Еще не пикировали над мирными городами бомбардировщики, и человечество еще ничего не знало об атомном оружии. Свастика была только древним символом, известным лишь специалистам по истории религии; рабство казалось безвозвратно ушедшей общественной формацией, а вандализм — понятием историческим и применяемым лишь как метафора в начале нашего просвещенного века. И уж, конечно, аутодафе на площадях было атрибутом канувшего в лету средневековья.
Но империализм уже набирал силу, уже пробовал когтистой лапой почву: выдержит ли грозный вес «фердинандов» и «пантер», человеческие множества на Нюрнбергском стадионе, силу нашествия и силу триумфа.
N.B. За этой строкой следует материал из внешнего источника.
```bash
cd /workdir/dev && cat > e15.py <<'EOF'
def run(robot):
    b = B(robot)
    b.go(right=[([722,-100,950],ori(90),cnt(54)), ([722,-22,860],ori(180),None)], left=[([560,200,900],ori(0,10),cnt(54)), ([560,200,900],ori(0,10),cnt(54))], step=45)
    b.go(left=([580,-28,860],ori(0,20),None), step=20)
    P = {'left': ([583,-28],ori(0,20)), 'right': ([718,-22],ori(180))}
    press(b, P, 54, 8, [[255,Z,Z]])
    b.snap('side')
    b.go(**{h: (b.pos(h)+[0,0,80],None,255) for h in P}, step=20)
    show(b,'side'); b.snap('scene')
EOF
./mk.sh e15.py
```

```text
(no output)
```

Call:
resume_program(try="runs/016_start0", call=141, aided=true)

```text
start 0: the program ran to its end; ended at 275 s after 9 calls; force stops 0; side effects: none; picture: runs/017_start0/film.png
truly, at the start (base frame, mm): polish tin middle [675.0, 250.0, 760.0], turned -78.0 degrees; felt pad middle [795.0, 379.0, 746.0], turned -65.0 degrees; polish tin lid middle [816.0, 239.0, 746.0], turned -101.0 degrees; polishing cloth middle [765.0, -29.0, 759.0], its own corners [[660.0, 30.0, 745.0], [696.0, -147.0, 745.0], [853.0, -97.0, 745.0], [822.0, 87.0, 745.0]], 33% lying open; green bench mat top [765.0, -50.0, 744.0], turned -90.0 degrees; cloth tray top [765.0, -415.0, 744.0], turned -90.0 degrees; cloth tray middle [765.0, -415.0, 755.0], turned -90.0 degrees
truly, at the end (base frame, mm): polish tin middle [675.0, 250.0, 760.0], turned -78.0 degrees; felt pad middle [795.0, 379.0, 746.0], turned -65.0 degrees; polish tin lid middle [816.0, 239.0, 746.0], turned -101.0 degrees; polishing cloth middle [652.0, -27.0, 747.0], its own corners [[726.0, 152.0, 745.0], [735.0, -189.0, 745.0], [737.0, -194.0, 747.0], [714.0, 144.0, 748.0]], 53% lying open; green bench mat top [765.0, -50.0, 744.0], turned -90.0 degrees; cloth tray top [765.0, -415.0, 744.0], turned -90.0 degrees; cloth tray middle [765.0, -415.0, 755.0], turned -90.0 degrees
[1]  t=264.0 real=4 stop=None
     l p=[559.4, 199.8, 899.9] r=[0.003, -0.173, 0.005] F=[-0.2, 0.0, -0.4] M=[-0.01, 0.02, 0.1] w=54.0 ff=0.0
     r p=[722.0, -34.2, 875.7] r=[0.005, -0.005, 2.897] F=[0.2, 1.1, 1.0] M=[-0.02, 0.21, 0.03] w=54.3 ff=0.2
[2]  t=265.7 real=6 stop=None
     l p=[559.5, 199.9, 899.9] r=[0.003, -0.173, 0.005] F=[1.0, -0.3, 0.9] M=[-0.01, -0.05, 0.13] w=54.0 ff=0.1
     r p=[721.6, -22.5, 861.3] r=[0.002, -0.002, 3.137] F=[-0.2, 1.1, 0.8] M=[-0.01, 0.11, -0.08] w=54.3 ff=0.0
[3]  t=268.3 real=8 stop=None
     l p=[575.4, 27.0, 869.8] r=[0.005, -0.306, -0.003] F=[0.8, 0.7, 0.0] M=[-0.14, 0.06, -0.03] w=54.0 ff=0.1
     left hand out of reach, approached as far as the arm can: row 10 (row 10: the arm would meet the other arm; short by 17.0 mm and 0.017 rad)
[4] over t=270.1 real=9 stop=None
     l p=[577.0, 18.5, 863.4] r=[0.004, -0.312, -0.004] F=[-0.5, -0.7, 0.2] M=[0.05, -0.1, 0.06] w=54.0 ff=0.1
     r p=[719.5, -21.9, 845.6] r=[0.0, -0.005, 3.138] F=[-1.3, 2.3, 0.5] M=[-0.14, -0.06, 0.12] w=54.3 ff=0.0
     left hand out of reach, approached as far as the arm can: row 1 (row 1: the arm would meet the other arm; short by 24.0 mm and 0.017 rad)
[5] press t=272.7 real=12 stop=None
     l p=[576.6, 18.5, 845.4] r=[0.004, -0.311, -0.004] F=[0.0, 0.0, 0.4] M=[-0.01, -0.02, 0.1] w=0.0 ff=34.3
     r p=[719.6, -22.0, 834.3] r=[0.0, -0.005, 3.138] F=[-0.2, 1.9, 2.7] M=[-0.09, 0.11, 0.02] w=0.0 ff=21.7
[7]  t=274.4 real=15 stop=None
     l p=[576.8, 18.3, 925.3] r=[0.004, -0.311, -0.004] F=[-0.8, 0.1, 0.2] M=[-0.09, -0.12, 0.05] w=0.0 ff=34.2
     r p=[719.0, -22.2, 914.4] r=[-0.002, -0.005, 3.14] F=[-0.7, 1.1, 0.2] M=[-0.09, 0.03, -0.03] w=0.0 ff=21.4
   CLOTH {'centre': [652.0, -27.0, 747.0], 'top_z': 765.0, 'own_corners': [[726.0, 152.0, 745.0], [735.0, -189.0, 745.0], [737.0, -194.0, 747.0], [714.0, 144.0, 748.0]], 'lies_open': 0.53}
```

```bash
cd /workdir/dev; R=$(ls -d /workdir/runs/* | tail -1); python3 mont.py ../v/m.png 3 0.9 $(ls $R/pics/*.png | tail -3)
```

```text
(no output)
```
Империализм еще не бросил в игру главный козырь, не выпустил самых страшных своих порождений. Он еще только готовил их. И никто не мог полагать, что видение ада, рожденное религией и подхваченное литературой, войдет в реальную жизнь во вполне материальной форме золингеновской стали, крупповских печей и отравляющих газов «ИГ Фарбен».
Уже шли к бою пушки с длинными стволами, дальнобойность которых еще недавно была мечтой военной науки. И только входили в страшный обиход войны огнеметы — оружие ближнего боя. Предвосхищая испепеляющее действие напалма, они метали огонь, поражая цель пламенем, словно обливая ее расплавленным металлом.
Новый, 1915 год, не предвещал ничего утешительного.
— От того, что Гинденбург стал главнокомандующим Восточного фронта, а Людендорф — начальником штаба, вряд ли что-нибудь изменится. Не это важно…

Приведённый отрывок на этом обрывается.